The golden rule of armor development has always been to stay a step ahead of weapon designs, and while most histories focus on the development of weapons, the history of body armor plates and technological developments like tempered steel and Kevlar can be just as interesting.
Medieval Armor
The original weapons were simply enhanced clubs, and the first body armor was essentially heavy, protective leather and some metal chaining. This armor was fairly effective, so better weapons had to be designed to penetrate it. Enter the first edged weapons. Better armor plating developed in response then resulted in advances in projectiles, like arrows, that could use mechanical force to penetrate the metal plate.
Early Modern Armor
When projectiles moved from arrows to musket balls, soldiers naturally looked for some way to protect themselves. Initially, they fell back on the same sort of plate armor that medieval soldiers had worn, but this proved to be useless. Tempered steel improved matters a bit, but the most useful design turned out to be a double layer of metal plate. The outer layer was harder and designed to absorb the musket ball’s energy. The inner layer was softer and slowed the ball to keep it from penetrating the wearer. This same design idea is still used in today’s bulletproof body armor, and body armor for police and soldier alike still uses tempered steel, woven fabrics, and layering to counteract the force and penetration of modern bullets.
The 19th Century
Throughout the 1800s as bullets developed so did interest in body armor. Unfortunately, most of these were ineffective, though the most famous person to try making their own armor was Ned Kelly, an outlaw in Australia known as the Iron Outlaw because he built his own forge to make tempered steel and metal plate armor.

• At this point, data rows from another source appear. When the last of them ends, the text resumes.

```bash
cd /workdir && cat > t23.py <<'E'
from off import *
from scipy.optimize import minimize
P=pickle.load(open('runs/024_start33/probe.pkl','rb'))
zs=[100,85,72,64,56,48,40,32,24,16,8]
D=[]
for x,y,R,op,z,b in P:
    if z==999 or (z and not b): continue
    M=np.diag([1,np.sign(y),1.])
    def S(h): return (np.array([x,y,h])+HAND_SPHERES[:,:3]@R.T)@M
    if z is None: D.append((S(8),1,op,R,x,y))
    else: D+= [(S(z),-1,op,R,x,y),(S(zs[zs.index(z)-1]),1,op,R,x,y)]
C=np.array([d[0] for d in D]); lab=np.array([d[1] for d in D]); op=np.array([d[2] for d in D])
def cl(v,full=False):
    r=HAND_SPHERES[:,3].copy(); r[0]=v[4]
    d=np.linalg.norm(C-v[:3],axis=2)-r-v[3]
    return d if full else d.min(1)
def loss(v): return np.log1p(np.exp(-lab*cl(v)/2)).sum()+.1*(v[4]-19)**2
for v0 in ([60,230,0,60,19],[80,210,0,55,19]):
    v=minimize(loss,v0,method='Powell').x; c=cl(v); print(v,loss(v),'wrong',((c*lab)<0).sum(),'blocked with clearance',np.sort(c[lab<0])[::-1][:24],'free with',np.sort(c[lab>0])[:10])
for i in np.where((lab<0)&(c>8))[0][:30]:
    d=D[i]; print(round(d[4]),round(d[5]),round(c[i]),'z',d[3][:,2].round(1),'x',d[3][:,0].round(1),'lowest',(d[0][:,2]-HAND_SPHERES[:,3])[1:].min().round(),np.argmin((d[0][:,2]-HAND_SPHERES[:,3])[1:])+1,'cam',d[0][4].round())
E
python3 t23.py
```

His armor could stop bullets of the day at ten paces, but it was so heavy that Ned Kelly’s gang had to take extra horses with them everywhere just to carry it, and taking it on and off was very time-consuming. Wearing it also made it hard for a person to accurately fire a gun.
World Wars
THe advent of enormous wars spurred the deveopment of body armor, though in World War I the art was too primitive to be of much use. The armor that could be designed at the time was so heavy as to be impractical, and so expensive that armies couldn’t afford it. Just about the only soldiers who wore any were German machine gunners. Their armor did stop small arms fire, but it also meant they could not move. The lessons of World War I prompted military minds to consider how to make effective armor that a person could wear and still move in. The first real useful modern body armor was developed by the British for anti-aircraft and naval gunners. The United States began making tactical body armor out of a type of fiberglass laminate. After the war, Smith and Wesson developed their first ballistic body armor for police officers. It was made from tempered steel plates and quilted nylon.
The Kevlar Revolution
A researcher for Dupont names Stephanie Kwolek was experimenting one day with liquid polymers and developed a material of extraordinary stiffness and strength. This came to be called Kevlar, and when it was woven and layered it was found to be up to five times the strength of tempered steel, but far lighter and more flexible. In the middle of the 1970s, the National Institute of Justice began to test Kevlar for use in police safety gear. The Kevlar vest proved to be very effective, saving the lives of thousands of police officers within a few decades.
Modern Advances
Kevlar is still the basis of most body armor, but tempered steel is still used to reinforce and strengthen the highest grades of body armor. There is still ongoing research into the compromise between flexibility, which law enforcement officers and soldiers need, and protection. Since the development of Kevlar, many companies are hunting for even more lightweight and flexible materials, some of which offer real possibilities for the future of protective police duty gear.